Actions To ‘Fundamentally Transform’ US

Like past Obama administration scandals, the Benghazi incompetence and cover-up, the Department of Justice’s anti-media activities, and the IRS’s political targeting and suppression of conservatives reveal the administration’s contempt for Constitutional limitations on the powers a sovereign people grant central government.

Power, less limited or unlimited, is what big government needs to achieve a transformational vision for the country.

Even when he had both houses of Congress, Obama wielded power as if he were the community organizer-in-chief. Community organizers lack governmental power, but assume pseudo-moral power and mobilize small, loud groups of people to intimidate office-holders, banks and other corporations, and to shout down opposing viewpoints. They use ridicule, distortion, threats and physical intimidation. The play book is Saul Alinsky’s “Rules for Radicals,” which proclaims “the ends justify the means.” This is the president’s core competency.

If only he were still Barack the Obscure, organizer extraordinaire, law professor mediocre. Professor Obama criticized the Constitution’s limits on the power of the central government, and few cared. Now we care.

Obama’s statement “I am not a dictator” echoes Nixon’s “I am not a crook.” But Nixon was a crook. And with media sycophants like Thomas Friedman wishing we could be “China for a day,” there is a small, loud constituency for dictatorial power.

Like Nixon, Obama added the power of government’s most feared agency, the IRS, to his arsenal against an unruly people.

The IRS ostensibly was insulated from White House influence after Watergate. But circumstantial evidence suggests collaboration between the IRS union and the White House in initiating the suppression of conservative groups.

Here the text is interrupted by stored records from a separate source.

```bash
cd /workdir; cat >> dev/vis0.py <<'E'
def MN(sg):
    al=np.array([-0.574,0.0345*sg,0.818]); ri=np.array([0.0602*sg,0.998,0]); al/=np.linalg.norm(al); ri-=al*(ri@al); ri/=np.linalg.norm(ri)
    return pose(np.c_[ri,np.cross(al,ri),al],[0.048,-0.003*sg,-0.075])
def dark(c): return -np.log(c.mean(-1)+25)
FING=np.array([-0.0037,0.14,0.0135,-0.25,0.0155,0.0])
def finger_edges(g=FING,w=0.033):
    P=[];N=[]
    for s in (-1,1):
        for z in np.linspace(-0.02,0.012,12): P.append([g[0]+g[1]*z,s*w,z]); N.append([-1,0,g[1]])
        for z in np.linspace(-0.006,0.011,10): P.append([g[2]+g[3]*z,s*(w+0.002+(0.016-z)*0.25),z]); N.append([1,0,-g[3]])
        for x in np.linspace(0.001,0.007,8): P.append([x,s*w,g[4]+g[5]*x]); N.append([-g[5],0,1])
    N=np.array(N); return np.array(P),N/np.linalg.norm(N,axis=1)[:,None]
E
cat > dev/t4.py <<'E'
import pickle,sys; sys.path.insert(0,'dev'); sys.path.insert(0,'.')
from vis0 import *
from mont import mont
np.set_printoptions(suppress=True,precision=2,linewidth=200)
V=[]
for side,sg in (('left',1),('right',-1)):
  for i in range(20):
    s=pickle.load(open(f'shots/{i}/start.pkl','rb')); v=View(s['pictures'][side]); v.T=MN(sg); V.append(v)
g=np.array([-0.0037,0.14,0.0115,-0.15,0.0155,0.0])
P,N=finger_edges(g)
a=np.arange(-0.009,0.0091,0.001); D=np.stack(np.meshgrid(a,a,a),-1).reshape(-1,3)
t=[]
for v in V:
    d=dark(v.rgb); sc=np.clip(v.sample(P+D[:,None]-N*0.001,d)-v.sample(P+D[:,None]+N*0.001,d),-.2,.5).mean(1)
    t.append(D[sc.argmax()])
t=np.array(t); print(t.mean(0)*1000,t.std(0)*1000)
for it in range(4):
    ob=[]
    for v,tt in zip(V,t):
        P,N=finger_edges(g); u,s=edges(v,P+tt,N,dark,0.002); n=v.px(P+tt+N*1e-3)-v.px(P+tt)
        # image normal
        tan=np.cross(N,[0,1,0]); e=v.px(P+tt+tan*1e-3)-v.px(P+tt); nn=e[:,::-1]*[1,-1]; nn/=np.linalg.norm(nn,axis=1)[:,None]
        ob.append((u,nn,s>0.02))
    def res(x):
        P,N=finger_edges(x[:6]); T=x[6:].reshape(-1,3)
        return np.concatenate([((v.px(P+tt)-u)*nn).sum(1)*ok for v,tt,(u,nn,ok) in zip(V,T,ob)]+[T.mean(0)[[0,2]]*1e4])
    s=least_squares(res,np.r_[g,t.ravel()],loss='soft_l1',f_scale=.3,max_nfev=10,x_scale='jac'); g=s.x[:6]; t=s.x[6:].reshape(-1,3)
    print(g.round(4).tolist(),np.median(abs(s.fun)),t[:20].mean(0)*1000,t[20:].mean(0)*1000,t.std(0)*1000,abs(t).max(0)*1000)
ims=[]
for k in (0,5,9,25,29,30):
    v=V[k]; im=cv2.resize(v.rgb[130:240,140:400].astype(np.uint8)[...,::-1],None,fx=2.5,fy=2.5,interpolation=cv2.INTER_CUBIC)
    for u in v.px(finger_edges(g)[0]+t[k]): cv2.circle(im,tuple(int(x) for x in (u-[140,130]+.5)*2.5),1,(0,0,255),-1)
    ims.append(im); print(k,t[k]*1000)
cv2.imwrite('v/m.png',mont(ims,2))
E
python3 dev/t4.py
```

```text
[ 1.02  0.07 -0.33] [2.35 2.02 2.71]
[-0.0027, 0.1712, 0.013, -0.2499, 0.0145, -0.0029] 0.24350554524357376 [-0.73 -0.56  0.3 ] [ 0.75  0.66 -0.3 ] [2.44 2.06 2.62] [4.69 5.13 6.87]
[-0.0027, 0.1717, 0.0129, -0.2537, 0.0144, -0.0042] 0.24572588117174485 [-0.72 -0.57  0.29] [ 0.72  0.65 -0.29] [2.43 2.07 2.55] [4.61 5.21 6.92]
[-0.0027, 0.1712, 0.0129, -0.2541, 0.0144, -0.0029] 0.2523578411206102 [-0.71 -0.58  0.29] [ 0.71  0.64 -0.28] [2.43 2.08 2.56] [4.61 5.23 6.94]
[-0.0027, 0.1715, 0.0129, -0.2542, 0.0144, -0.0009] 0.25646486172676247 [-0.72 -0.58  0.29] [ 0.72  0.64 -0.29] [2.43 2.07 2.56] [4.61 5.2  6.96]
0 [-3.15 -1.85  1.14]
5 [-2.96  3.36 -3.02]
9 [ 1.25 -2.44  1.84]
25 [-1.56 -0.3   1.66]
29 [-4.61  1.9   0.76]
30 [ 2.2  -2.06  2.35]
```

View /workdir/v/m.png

It’s worse if the White House was not involved. As the Wall Street Journal’s James Tarranto has noted, “It would mean that the government itself [not just an administration] . . has turned against the citizenry and the Constitution.”

About Benghazi and the AP, we continue to learn more, despite the efforts of the “most transparent administration in history,” in the president’s characteristically modest words.

Congressional hearings have shown Obama, Susan Rice, Hillary Clinton, and their spokes-folk lied by implying or stating that the Benghazi attacks had anything to do with the infamous, but obscure anti-Muslim video. They knew better, but pretended otherwise to get past Nov. 6.

Of the AP, we know Eric Holder, the most brutally partisan attorney general since Nixon’s John Mitchell, was the approval authority for seizing phone records. He says he recused, though not in writing. Right.

These scandalous actions materially assisted Obama’s re-election — the ends justified the means. The Benghazi cover-up hid decisions that cost four Americans their lives and preserved past the election the false narrative that Al Qaeda was “on the run.” The IRS directly crippled the funding and organization of those opposed to the Obama agenda. And knowledge of the AP scandal may have discouraged liberals who care about civil liberties from voting. In contrast, even had voters known of the Watergate cover-up, Nixon still would probably have swamped McGovern.

So Obama’s re-election was more than just low-information voters and loyal Democrats, a successful class warfare campaign, a shamelessly supportive media (don’t think of Candy Crowley or Scott Pelley), and the soft bigotry of low expectations (blame George W. Bush). The shrouded Putinism of Chicago-style political intimidation also fueled his victory.

Even as exit polls showed voters wanted a smaller government doing less, they elected the One who would “fundamentally transform” the country to bigger government doing more. And doing it badly.

Government’s reach, not the number of federal employees, is what makes government big. Obama is the condescending face of all-knowing, all-regulating government. Abuse of power is a feature, not a bug.

The president recently counseled Ohio State graduates not to fear government. He falsely characterized limited government advocates as “voices that incessantly warn of government as nothing more than some separate, sinister entity that’s at the root of all our problems” [my emphasis]. That’s a straw man even Joe Biden could knock down. Maybe there’s one anarchist somewhere who believes that, but Obama’s fantasy caricatures even Ron Paul.

Conservatives recognize central government best performs some functions. The Constitution enumerates them. We follow the 10th Amendment: “The powers not delegated to the United States by the Constitution, or prohibited by it to the States, are reserved to the States respectively, or to the people.”

Rather than stand for re-election on his pathetic record, Obama, his team and supporters used government power to subvert the election. So tyranny begins.

BUDDY ROGERS, A ROGERS RESIDENT, EARNED HIS DOCTORATE FROM THE UNIVERSITY OF TEXAS AT AUSTIN. HE CONTINUES TO WORK ON BECOMING EDUCATED.